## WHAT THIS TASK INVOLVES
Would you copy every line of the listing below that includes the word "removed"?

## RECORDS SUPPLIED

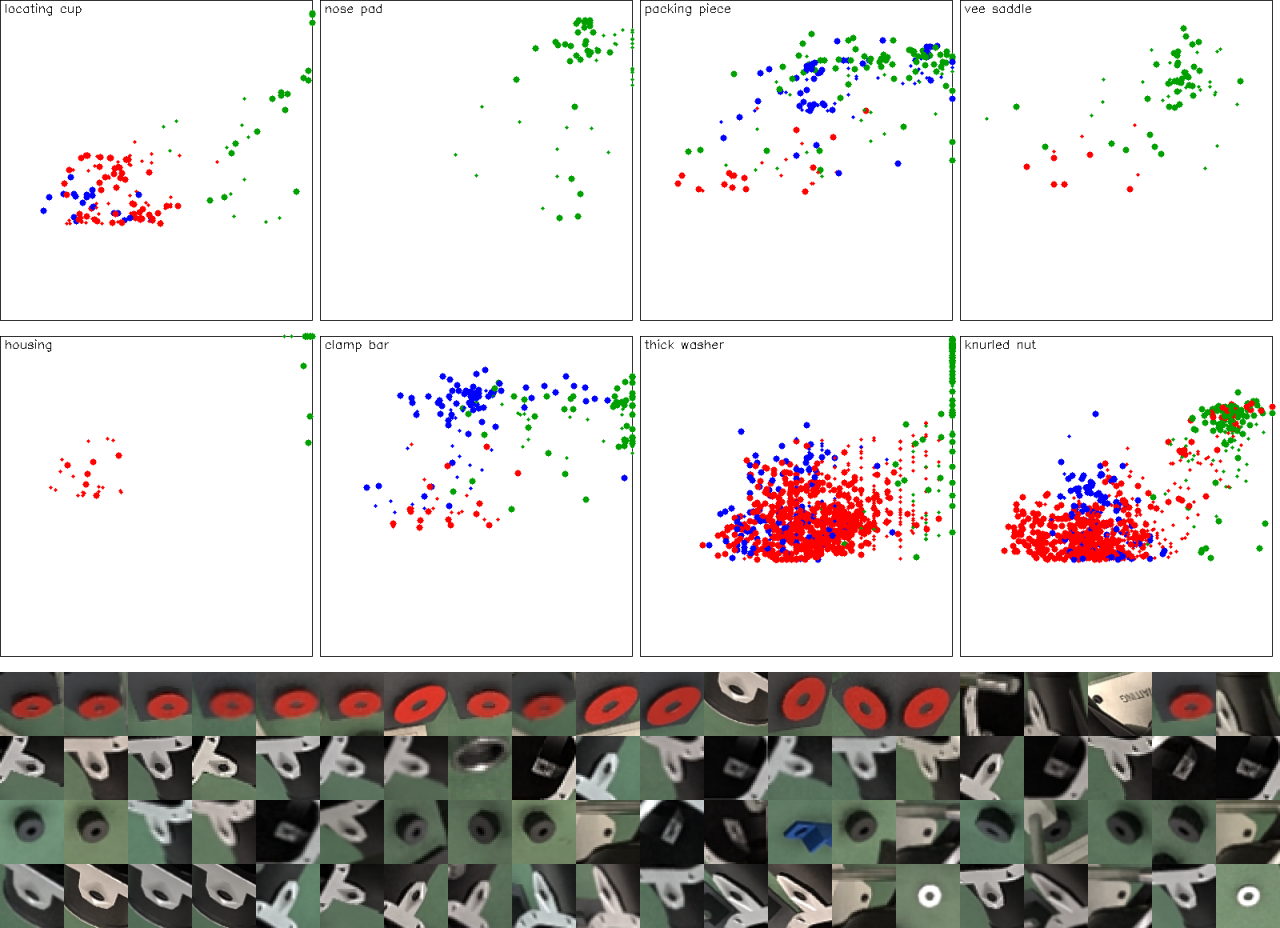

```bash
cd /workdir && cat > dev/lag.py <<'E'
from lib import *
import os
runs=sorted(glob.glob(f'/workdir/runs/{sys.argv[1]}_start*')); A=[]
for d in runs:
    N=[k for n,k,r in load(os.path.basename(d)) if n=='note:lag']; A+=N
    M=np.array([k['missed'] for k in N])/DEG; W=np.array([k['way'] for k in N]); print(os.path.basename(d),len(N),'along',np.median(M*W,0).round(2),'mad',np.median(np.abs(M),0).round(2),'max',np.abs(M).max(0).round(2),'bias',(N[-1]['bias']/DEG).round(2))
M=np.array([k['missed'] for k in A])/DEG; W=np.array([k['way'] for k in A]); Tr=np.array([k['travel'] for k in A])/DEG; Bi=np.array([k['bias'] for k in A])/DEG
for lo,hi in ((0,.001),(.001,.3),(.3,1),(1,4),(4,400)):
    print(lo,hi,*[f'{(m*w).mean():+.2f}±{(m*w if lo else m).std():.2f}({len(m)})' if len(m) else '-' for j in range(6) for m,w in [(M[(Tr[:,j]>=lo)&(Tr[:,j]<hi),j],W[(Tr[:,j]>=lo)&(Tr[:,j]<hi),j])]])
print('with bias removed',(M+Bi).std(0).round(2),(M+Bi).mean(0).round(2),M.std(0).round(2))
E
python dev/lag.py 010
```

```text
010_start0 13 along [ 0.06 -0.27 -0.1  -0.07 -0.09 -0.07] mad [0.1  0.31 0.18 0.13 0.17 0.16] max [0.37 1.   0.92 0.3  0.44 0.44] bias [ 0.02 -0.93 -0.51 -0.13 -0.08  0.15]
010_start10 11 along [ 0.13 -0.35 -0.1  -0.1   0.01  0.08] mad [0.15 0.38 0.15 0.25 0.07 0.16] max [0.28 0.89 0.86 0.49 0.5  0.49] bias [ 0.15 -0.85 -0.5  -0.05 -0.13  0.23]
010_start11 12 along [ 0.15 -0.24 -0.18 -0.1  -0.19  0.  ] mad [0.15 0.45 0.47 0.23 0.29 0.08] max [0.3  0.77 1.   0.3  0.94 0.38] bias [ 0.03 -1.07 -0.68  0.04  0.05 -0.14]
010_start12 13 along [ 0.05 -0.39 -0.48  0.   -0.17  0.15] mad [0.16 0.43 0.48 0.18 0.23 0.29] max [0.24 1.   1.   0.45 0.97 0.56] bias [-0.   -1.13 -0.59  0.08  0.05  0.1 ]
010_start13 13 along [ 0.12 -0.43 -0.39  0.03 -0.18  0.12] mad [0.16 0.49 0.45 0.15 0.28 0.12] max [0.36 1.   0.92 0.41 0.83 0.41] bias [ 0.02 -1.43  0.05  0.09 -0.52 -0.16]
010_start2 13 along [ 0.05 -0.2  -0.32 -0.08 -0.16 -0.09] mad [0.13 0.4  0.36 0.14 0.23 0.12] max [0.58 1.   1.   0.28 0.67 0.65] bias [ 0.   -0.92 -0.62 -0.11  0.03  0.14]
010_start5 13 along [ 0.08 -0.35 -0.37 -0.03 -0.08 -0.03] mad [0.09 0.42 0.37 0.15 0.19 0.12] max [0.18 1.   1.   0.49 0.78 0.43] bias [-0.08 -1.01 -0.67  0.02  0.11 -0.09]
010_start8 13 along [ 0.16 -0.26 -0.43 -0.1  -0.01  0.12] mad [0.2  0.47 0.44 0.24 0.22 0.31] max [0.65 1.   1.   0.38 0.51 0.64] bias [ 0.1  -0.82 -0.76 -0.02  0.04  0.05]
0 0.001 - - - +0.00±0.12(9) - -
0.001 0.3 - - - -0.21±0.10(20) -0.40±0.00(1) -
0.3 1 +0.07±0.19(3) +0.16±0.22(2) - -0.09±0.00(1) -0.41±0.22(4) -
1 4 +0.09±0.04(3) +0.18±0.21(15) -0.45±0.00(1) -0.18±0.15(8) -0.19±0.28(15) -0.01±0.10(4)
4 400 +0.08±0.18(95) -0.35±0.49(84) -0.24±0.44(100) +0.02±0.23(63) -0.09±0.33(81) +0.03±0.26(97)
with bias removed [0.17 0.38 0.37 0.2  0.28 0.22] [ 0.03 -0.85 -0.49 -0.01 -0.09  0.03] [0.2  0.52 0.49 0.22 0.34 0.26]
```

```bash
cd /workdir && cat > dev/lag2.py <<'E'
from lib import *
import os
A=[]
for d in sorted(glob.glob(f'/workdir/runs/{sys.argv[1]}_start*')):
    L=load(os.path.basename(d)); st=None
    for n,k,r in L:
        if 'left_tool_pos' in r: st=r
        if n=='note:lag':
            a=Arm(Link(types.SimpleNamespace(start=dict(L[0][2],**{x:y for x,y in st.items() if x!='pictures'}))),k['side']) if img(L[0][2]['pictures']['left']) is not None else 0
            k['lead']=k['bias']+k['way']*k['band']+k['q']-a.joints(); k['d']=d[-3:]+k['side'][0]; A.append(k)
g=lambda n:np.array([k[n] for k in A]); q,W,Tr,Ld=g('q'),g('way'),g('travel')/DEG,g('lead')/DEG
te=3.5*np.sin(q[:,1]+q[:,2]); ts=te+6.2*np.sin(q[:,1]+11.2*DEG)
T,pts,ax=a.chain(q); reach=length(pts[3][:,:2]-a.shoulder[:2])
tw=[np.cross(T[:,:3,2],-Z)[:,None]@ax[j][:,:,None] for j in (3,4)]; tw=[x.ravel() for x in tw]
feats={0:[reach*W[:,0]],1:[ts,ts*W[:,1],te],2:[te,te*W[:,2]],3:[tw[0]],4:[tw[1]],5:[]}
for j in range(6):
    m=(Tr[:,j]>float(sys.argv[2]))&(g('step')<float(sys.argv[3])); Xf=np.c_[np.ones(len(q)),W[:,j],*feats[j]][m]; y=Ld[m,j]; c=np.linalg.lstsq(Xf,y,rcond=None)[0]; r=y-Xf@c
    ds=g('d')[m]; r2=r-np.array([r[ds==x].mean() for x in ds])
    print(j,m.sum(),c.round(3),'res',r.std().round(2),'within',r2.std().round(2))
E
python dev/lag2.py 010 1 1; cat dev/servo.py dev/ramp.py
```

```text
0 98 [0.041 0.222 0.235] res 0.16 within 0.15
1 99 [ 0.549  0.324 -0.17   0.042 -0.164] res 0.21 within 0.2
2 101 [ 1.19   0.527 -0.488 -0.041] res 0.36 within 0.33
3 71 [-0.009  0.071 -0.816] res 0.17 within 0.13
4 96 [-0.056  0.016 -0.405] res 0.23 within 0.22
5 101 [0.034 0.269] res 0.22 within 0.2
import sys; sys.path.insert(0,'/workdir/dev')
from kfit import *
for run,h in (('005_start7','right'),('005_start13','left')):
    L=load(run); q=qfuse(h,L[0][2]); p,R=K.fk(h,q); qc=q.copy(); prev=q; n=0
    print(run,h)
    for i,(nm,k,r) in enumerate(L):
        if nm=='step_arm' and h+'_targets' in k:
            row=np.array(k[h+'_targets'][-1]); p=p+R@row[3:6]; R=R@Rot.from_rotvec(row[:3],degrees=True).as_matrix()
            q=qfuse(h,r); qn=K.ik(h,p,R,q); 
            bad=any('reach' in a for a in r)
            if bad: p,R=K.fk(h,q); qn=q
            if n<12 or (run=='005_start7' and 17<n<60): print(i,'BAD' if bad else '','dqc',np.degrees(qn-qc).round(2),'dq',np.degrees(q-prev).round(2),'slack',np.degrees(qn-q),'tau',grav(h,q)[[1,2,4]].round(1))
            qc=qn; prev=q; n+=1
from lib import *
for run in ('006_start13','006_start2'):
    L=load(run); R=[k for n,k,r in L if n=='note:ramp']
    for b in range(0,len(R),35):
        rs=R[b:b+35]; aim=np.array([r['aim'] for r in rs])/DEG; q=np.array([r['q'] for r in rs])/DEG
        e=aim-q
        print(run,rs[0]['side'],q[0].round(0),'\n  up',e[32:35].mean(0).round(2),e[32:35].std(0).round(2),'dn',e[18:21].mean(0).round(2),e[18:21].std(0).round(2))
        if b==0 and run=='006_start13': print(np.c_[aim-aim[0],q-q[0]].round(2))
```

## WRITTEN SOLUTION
print('with bias removed',(M+Bi).std(0).round(2),(M+Bi).mean(0).round(2),M.std(0).round(2))
with bias removed [0.17 0.38 0.37 0.2  0.28 0.22] [ 0.03 -0.85 -0.49 -0.01 -0.09  0.03] [0.2  0.52 0.49 0.22 0.34 0.26]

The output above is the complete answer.